Later in the play Mary Warren shows fear again, not by what she says but how she says it. When she is questioned about the poppet she made in court, the stage directions show the reader how she fears for herself. ‘Frightened for herself, her voice very small’ (Page 61) As it shows in these stage directions, she is worried she has done something wrong and the audience can see this because it says of how her voice becomes very ‘small’. In these circumstances with all the hysteria in Salem she is more worried about what she has been asked than what she normally would be and Arthur Miller shows this well in the stage directions.

At the time when the play was written many people living in America felt threatened by communism and a government committee was put together to identify all communists. Arthur Miller was called to the court and was placed in nearly exactly the position John Proctor was put in during the play. Because he was in such a similar position to John Proctor, this would have helped him when writing the play because he would know exactly how to write John Proctors parts and create his character to stand for the truth, rather than forfeit others; both John and Miller remain silent.

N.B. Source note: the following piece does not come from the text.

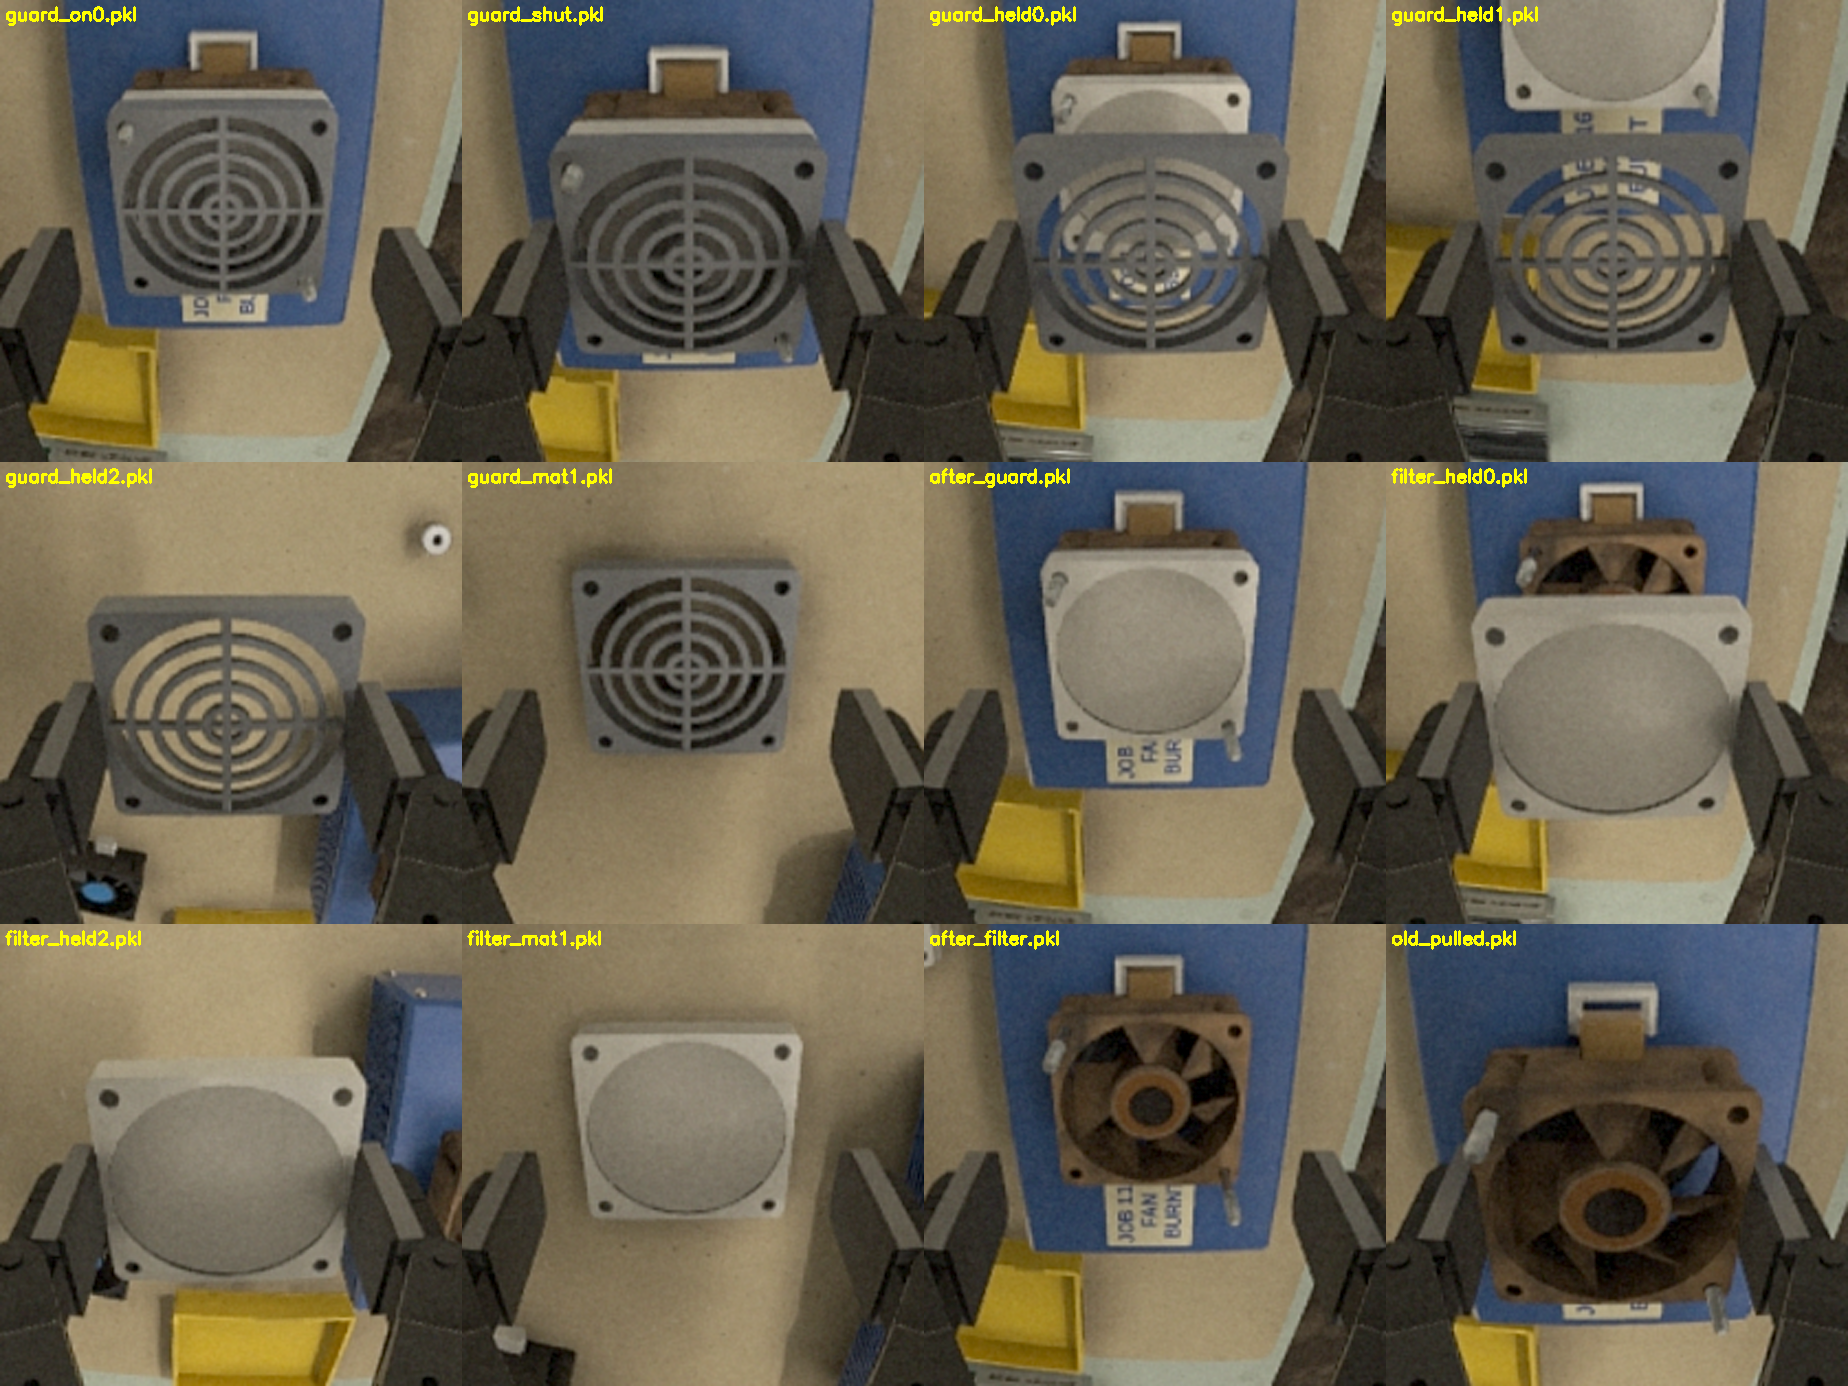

As a result of the McCarthy trials against communism in America taking place during his lifetime, Arthur Miller experienced the raw emotions firsthand. The trials were practically identical to the Salem witch trials and as Arthur Miller was experiencing them first hand this would have made writing this play a much more emotional experience. He could see how people were reacting so he could transfer these emotions into his play which made his work much more realistic. For example, good innocent people were made to become paranoid and then do anything – even lie to save themselves and in the play the audience can see how he has shown this.

The people who lived in the village of Salem were all puritans and believed that god would only accept them if they were pure people. These beliefs ultimately destroyed them because the people of Salem would do anything not to be found guilty. As the audience see, the power of superstition, fear and revenge can distort the truth and these were all reasons for the accusations that flew. Arthur Miller portrayed the emotions well in ‘The Crucible’ by letting them shine through his characters. The play does not just show these emotions, it makes the audience feel the tension, the angst and the desperation.